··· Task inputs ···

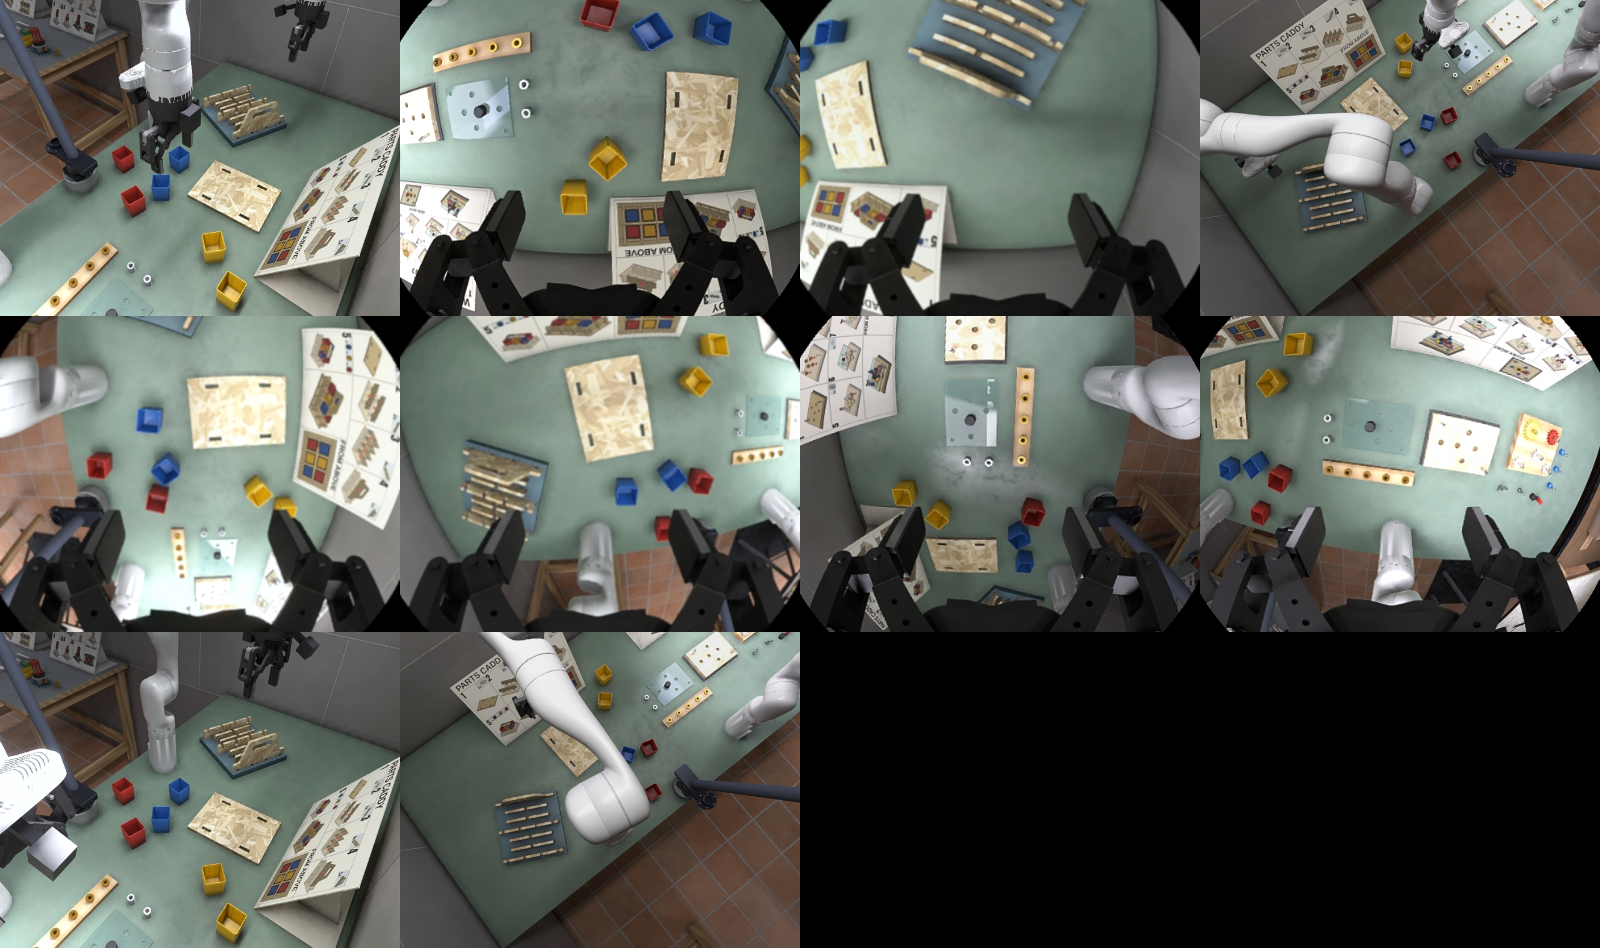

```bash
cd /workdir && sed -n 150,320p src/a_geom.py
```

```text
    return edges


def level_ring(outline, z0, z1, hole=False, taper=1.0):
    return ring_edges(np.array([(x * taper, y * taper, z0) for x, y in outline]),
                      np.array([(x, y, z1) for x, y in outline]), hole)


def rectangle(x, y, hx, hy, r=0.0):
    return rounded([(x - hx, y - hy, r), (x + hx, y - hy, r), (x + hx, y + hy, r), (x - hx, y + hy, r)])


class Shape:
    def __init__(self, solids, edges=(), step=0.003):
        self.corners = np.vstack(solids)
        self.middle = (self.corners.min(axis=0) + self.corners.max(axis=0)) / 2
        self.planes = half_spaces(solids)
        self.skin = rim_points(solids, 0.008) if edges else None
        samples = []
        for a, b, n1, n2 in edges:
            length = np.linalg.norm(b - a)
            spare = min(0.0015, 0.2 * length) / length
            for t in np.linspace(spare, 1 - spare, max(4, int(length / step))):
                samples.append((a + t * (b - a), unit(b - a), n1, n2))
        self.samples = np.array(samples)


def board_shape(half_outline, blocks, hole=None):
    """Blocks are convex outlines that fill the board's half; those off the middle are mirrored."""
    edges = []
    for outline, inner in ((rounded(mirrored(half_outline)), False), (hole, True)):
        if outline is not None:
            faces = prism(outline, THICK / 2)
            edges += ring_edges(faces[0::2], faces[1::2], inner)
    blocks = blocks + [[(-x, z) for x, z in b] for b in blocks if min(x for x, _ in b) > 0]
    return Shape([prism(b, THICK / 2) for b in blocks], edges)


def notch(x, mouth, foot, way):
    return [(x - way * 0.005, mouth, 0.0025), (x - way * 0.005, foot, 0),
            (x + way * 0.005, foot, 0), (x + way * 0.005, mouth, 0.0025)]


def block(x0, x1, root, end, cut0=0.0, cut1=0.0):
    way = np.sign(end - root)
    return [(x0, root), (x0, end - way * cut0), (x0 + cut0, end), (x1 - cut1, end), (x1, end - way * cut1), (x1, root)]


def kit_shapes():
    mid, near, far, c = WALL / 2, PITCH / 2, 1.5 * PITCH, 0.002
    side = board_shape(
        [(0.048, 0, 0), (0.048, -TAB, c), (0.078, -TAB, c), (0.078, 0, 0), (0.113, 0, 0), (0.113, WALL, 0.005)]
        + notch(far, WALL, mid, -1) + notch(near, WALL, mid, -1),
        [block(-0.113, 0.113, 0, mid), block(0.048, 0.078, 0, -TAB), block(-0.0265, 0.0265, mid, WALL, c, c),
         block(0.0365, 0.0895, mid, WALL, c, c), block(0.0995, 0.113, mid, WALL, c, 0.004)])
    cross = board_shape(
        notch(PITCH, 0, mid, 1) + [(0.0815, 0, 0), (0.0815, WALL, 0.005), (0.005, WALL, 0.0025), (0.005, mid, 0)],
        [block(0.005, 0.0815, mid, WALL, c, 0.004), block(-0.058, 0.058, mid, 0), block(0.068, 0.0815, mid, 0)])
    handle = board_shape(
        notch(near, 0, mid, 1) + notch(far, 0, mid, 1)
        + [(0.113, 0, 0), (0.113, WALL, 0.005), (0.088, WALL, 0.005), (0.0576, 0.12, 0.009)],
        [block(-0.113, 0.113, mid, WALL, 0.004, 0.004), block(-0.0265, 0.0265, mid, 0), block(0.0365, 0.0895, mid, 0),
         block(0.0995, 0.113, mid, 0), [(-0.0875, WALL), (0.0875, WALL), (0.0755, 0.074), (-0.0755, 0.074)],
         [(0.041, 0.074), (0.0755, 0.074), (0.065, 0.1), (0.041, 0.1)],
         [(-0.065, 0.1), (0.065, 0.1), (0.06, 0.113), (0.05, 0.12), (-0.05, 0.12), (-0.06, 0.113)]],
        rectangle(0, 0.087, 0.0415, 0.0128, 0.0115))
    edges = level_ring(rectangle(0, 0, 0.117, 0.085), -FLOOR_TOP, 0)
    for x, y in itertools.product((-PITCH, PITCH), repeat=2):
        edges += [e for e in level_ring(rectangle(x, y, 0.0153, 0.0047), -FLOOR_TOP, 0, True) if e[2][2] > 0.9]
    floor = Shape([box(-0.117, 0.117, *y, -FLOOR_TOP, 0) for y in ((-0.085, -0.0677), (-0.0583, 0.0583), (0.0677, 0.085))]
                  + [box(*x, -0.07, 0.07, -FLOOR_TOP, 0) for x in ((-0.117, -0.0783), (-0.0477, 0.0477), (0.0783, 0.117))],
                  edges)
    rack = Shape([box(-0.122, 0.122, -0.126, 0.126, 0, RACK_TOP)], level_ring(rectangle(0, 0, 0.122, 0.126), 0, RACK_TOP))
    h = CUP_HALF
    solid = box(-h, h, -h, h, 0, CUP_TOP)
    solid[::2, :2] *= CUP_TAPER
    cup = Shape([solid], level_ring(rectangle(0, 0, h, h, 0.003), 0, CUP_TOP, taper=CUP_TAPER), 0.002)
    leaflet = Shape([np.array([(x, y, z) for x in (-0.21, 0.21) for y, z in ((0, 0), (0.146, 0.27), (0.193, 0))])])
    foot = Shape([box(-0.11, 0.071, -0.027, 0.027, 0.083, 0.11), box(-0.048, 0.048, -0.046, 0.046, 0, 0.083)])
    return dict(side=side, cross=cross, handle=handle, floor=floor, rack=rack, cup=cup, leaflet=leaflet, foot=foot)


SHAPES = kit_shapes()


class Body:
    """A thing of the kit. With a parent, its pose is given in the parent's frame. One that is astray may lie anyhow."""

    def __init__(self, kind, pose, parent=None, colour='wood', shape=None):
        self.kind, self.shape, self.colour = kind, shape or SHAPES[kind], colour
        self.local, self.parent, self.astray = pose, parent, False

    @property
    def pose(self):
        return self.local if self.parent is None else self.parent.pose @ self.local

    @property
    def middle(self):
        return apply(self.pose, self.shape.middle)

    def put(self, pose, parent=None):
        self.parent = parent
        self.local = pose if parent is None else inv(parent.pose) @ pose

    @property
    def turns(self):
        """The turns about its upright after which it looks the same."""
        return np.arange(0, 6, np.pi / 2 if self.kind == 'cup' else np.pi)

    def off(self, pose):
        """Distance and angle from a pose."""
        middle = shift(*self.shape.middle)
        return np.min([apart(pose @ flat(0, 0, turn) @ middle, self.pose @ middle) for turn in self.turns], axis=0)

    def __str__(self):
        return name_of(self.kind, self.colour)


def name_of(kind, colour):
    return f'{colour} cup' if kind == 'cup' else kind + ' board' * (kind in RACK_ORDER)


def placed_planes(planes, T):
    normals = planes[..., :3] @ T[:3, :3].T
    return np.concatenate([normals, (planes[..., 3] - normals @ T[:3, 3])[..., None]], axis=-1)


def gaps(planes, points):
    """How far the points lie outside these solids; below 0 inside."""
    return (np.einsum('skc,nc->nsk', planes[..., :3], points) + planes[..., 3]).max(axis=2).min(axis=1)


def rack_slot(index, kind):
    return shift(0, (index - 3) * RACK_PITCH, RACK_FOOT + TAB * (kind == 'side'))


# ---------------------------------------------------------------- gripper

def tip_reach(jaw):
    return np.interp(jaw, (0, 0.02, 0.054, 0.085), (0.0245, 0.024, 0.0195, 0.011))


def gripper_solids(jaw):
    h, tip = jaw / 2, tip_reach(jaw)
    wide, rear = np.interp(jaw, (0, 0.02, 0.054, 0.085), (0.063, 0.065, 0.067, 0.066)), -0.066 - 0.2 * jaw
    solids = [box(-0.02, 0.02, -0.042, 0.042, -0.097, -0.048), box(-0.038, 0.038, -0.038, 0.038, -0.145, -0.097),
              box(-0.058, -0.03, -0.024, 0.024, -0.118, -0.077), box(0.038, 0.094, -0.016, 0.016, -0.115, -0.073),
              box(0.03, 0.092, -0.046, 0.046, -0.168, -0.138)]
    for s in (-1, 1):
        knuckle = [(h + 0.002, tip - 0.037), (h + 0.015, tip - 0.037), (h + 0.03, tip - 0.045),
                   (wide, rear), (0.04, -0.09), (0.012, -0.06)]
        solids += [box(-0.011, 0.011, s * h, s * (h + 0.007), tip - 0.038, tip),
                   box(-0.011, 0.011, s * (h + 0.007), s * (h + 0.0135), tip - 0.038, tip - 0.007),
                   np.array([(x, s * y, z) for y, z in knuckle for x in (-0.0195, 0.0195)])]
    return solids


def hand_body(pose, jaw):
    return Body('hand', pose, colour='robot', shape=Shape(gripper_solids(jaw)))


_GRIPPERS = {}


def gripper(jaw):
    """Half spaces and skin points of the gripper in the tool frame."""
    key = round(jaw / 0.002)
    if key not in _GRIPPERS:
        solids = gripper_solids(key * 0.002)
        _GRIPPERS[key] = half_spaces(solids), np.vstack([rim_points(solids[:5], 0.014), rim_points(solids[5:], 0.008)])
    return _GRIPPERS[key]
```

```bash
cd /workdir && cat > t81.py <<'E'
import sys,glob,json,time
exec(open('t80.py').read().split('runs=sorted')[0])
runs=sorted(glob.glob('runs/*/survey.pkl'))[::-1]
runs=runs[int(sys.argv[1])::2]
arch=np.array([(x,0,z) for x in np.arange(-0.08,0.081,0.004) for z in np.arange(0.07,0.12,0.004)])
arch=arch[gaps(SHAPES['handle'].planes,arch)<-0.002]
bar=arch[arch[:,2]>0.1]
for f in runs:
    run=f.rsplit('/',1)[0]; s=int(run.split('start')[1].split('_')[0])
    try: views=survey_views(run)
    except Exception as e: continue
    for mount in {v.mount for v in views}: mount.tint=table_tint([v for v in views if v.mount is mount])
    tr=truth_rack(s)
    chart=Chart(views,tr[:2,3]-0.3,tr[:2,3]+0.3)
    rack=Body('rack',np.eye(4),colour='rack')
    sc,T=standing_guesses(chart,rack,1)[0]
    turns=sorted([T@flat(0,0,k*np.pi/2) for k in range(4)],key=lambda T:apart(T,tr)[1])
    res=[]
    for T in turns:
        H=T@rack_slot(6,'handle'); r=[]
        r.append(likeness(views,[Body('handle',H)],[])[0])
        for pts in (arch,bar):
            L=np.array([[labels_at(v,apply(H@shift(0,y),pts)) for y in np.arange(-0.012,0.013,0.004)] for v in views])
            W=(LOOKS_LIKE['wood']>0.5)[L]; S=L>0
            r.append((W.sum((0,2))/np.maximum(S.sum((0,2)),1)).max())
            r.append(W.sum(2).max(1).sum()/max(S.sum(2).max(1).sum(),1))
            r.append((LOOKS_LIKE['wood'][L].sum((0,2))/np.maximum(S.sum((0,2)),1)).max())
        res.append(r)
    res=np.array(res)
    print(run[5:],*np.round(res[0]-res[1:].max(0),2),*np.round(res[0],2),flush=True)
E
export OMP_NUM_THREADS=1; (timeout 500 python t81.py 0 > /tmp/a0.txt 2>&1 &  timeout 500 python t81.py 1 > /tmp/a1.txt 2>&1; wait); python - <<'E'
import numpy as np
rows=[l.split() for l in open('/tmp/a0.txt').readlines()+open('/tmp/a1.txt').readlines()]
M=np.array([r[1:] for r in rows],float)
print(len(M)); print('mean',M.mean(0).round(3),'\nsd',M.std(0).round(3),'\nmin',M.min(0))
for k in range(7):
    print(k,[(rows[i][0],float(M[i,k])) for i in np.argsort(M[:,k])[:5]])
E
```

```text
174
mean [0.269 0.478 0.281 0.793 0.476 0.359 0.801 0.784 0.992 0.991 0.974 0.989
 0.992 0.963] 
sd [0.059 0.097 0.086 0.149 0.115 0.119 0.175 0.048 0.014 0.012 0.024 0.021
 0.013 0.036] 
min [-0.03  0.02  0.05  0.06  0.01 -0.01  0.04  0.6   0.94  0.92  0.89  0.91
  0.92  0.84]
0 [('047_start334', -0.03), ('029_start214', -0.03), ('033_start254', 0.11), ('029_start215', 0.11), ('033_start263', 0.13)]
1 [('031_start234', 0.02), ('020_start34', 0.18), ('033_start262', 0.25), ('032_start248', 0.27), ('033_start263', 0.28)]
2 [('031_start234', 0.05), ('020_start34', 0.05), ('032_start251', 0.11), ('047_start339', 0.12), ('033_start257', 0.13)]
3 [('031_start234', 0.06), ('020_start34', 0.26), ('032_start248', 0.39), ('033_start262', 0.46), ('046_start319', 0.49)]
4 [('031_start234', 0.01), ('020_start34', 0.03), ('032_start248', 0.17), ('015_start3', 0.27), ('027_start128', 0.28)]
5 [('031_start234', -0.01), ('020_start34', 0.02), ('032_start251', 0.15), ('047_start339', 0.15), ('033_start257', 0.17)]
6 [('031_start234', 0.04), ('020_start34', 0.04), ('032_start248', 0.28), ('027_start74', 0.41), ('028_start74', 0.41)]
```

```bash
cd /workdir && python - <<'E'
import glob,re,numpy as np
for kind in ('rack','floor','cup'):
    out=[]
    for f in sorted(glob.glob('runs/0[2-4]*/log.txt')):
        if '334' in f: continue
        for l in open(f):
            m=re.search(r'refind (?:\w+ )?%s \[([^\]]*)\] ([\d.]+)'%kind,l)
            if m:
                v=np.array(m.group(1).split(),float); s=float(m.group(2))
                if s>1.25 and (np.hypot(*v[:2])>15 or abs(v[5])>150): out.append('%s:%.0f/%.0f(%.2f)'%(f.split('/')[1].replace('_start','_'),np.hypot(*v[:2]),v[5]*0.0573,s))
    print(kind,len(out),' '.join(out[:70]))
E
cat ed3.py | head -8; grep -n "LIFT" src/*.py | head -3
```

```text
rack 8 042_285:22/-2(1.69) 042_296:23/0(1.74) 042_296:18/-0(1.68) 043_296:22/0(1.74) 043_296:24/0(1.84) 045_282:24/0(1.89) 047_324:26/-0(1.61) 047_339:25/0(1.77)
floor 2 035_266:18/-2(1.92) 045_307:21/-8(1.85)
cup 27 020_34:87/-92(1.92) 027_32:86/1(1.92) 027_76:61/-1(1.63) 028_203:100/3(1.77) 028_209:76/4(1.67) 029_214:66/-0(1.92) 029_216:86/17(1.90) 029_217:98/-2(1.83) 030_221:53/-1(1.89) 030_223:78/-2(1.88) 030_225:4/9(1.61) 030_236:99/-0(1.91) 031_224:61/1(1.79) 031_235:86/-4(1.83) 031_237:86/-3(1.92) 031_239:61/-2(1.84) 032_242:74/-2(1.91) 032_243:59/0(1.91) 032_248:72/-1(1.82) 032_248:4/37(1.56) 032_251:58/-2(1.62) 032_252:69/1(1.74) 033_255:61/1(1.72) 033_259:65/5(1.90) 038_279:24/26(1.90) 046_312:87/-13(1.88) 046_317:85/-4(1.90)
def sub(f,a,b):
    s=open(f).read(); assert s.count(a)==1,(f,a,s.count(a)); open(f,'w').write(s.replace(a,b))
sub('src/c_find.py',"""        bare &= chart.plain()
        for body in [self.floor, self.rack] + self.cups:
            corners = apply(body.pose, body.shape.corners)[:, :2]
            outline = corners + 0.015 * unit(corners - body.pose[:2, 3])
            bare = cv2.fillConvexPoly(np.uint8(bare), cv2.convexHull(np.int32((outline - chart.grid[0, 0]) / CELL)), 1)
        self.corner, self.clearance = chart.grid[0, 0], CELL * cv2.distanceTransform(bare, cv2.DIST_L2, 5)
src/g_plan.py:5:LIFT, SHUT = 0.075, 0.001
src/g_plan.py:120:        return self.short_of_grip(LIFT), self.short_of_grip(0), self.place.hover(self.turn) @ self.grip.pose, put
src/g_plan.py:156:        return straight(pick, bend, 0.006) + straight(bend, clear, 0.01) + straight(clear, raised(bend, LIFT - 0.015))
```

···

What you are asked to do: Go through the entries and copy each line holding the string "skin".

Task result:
        self.skin = rim_points(solids, 0.008) if edges else None
    """Half spaces and skin points of the gripper in the tool frame."""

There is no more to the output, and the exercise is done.